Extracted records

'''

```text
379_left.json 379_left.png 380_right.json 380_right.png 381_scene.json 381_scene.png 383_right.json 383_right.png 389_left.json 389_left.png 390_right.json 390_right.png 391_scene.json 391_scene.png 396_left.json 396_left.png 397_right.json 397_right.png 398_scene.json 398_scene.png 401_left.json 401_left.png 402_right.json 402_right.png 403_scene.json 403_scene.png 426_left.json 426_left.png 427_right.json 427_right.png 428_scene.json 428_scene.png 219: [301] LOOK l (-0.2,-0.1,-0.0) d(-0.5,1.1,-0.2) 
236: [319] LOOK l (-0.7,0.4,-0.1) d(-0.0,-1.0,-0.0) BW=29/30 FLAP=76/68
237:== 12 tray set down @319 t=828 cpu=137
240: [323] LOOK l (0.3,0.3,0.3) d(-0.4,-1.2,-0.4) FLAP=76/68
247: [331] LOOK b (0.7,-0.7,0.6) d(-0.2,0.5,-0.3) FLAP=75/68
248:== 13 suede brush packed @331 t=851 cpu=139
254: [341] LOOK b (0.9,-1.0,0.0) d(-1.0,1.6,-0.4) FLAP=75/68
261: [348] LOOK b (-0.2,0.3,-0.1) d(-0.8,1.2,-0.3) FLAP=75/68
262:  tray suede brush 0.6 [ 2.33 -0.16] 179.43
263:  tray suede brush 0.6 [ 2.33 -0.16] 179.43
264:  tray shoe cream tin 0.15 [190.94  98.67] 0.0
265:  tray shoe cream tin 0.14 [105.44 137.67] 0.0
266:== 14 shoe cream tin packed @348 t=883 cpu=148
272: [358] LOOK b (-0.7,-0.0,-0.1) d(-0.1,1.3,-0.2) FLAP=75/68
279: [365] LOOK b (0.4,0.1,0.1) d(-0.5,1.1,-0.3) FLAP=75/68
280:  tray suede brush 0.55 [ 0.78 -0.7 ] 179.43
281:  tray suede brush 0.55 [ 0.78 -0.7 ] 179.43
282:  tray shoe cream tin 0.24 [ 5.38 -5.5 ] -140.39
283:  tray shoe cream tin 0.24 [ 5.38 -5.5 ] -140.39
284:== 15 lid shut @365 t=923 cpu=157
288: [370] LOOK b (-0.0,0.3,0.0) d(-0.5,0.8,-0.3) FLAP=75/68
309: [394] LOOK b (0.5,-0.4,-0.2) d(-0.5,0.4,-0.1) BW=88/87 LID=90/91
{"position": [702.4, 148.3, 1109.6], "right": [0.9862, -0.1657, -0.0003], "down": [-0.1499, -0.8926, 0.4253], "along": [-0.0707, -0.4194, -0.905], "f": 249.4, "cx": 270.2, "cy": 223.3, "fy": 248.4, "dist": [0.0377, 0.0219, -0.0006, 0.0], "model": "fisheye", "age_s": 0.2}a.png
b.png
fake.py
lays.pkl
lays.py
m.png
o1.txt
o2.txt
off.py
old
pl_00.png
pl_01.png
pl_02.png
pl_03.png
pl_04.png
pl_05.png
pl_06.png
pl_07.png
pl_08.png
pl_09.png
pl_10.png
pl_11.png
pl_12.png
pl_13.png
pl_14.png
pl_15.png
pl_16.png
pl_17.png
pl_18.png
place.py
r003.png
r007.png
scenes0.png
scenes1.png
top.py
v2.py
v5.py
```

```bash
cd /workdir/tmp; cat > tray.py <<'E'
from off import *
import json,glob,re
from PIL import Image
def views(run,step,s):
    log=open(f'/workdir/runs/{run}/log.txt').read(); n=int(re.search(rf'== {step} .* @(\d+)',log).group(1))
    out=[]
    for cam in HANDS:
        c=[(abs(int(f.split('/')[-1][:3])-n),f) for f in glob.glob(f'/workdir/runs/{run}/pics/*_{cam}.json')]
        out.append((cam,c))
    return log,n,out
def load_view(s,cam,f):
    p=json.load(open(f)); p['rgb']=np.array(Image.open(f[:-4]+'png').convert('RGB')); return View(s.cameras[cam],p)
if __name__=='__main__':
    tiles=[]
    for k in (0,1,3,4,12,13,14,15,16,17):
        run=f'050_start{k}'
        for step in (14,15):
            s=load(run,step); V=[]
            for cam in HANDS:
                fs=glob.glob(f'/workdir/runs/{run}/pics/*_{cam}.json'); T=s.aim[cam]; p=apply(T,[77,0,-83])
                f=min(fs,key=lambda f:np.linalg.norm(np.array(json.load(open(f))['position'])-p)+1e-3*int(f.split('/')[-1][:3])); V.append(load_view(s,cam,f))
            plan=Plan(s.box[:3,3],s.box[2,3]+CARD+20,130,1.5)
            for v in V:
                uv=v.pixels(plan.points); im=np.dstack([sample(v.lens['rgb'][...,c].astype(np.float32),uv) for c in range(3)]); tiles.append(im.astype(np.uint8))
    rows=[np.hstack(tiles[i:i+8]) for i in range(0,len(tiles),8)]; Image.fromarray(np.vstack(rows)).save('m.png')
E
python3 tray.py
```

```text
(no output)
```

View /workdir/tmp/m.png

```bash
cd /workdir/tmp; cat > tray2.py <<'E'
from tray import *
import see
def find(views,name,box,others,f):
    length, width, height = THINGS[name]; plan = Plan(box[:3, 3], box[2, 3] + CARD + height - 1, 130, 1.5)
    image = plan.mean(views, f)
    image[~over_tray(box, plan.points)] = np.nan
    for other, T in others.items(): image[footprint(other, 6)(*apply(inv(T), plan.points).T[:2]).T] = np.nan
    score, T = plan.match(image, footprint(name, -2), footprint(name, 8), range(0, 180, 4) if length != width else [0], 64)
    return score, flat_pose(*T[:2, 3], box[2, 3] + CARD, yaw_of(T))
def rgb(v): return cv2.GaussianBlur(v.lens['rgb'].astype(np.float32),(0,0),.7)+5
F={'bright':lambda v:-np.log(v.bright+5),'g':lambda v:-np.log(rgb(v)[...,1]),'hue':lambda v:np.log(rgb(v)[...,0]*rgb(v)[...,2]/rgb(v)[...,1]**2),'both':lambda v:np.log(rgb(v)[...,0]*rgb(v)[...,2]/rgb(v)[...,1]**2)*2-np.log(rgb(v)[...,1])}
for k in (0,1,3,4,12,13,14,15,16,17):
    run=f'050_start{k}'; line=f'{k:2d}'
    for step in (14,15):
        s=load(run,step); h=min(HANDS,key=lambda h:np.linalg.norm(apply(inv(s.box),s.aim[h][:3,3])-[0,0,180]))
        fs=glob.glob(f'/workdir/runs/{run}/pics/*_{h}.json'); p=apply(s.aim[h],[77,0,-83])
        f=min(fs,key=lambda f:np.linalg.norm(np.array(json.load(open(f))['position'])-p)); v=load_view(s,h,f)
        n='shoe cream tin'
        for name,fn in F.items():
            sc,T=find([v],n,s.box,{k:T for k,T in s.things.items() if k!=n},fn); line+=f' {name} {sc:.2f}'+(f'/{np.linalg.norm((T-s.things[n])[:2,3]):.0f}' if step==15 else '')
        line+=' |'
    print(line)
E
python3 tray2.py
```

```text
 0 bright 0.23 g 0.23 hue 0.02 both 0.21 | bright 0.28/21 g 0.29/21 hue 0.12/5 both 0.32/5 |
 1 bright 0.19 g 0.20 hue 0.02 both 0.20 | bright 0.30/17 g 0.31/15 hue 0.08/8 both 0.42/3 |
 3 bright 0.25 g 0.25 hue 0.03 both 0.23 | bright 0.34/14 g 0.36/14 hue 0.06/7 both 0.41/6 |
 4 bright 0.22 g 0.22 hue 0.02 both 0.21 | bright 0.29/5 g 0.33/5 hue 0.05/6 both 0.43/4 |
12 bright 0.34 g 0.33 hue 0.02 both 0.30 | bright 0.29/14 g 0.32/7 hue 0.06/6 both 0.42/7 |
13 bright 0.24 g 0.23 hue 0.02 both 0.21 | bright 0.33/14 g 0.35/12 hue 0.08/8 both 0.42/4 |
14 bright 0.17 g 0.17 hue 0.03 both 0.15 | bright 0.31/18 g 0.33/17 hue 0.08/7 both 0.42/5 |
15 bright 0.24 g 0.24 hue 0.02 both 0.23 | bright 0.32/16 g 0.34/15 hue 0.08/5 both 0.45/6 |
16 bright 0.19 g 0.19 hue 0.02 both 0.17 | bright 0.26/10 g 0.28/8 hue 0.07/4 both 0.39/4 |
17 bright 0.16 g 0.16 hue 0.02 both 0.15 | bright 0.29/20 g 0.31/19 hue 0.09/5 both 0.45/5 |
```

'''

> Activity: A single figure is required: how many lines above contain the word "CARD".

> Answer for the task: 3